What the Japanese Did To The Chinese Who Helped The Doolittle Raid Airmen…

A B-25 takes off from Hornet in the famous Doolittle raid.
A B-25 takes off from Hornet in the famous Doolittle raid.

During World War II 80 volunteer raiders bombed a Japanese city in revenge for the attack on Pearl Harbor.  It was April 18, 1942, and, under the command of Lieutenant Colonel Jimmy Doolittle, the men successfully pulled off that one-way attack.

After the attack, the men flew to China. Some were able to make it airfields, and some had to bail out of the planes because of low fuel. Chinese villagers, guerrillas, and missionaries were there to help the men who had to bail out of the planes.

The 80-men group knew that Japan would retaliate against China due to China’s help for the Americans after the raid. It is said that this retaliation claimed over a quarter million lives.

After the Americans had confirmation that there would be retaliation, they managed to keep the raid a secret from the Pacific allies. The raid would be named the Doolittle Raid, and the full story is becoming clearer. Just recently there were new missionary records found in DePaul University’s archives. These records indicate just how much the Chinese suffered during and after the raid.

After Japan had found out that China was helping the Americans to successfully bomb them, Japan decided to make a strategic plan that focused on all of the important airfields in China. Japan saw the major threat of what the Americans could do if they had the help of the Chinese. Not only could the Americans launch attacks from the sea and China, but they could also use bomber planes to fly directly from China to Japan.

The records found at DePaul suggest that the Japanese especially wanted to punish the people and villages who helped the bombers who had bailed from the planes – the allies of the Americans were to suffer the most.  Missionaries who were in the target areas of China during those attacks provided a majority of the notes that Americans have used to authenticate the story.

Some of the missionaries had helped the bombers. The records talk about how the missionaries knew the dangers of helping the Raiders, especially because they were invested in making peace and being neutral in the conflict.  One note in particular talks about the Rape of Nancheng and just how many lives were lost during the fight, saying that the river had turned red from all of the blood spilled.

Vandenberg, a priest, working near the village where the Raiders dropped out of their planes, says that he kept receiving letters from surrounding villages that had missionaries. He says he did what any other missionary would do: he fed and cared for the Americans. He and his group of missionaries did not care that they were soldiers, but that they needed food and shelter, and that is what they were given.

Another priest, Father Wendelin Dunker, wrote in his notes about the attack of Ihwang. The Japanese soldiers raped women from any age, looted the town, and burned it down in its entirety. Then they shot every child, woman, and even animal they saw – leaving the dead lie where they had been shot.

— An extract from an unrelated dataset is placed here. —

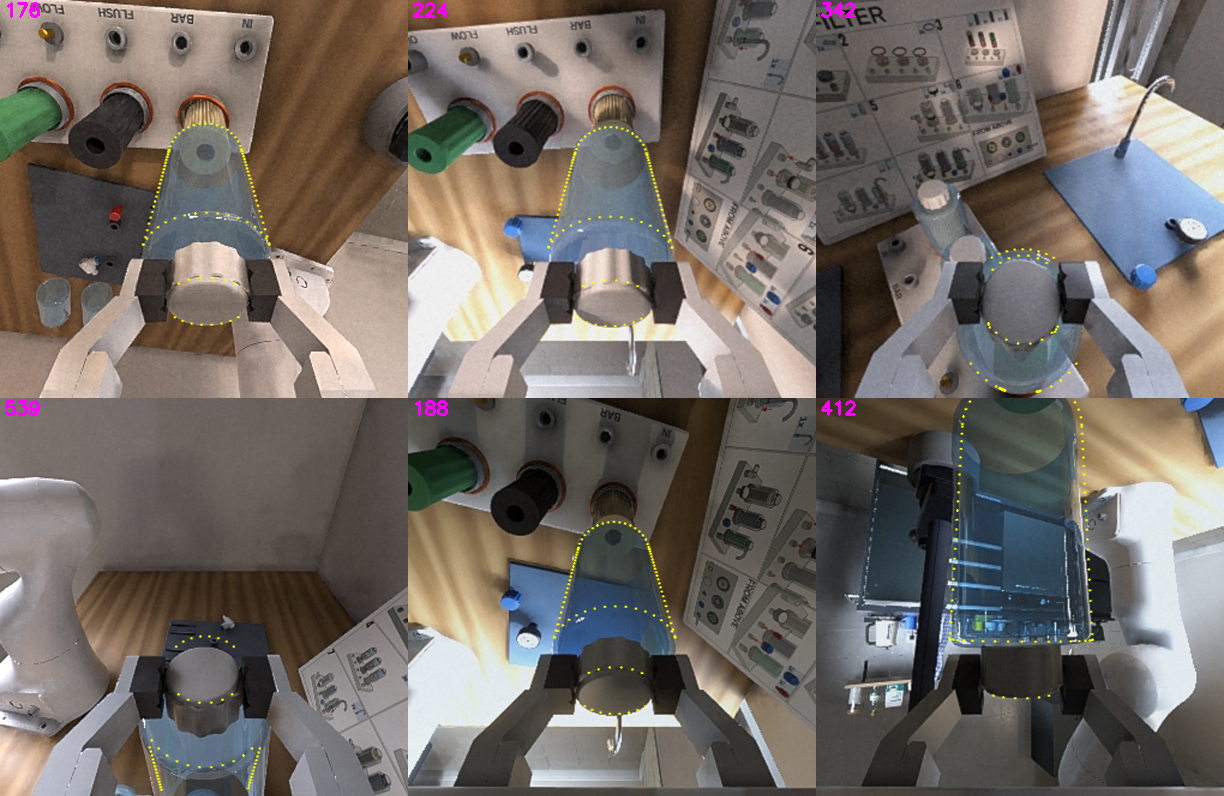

The following day the Japanese took over Nancheng, an event that many priest missionaries call the Rape of Nancheng. The Japanese soldiers ended up taking 800 villagers and putting them into a storehouse.  Reverend Frederick McGuire wrote in his notes that the soldiers were constantly drunk and dressed in nothing but loin clothes.

They were constantly on the lookout for any girls or children so they could rape them. He said many people mourned the loss of their village and will forever mourn because of the new rule of East Asia the Japanese put on them.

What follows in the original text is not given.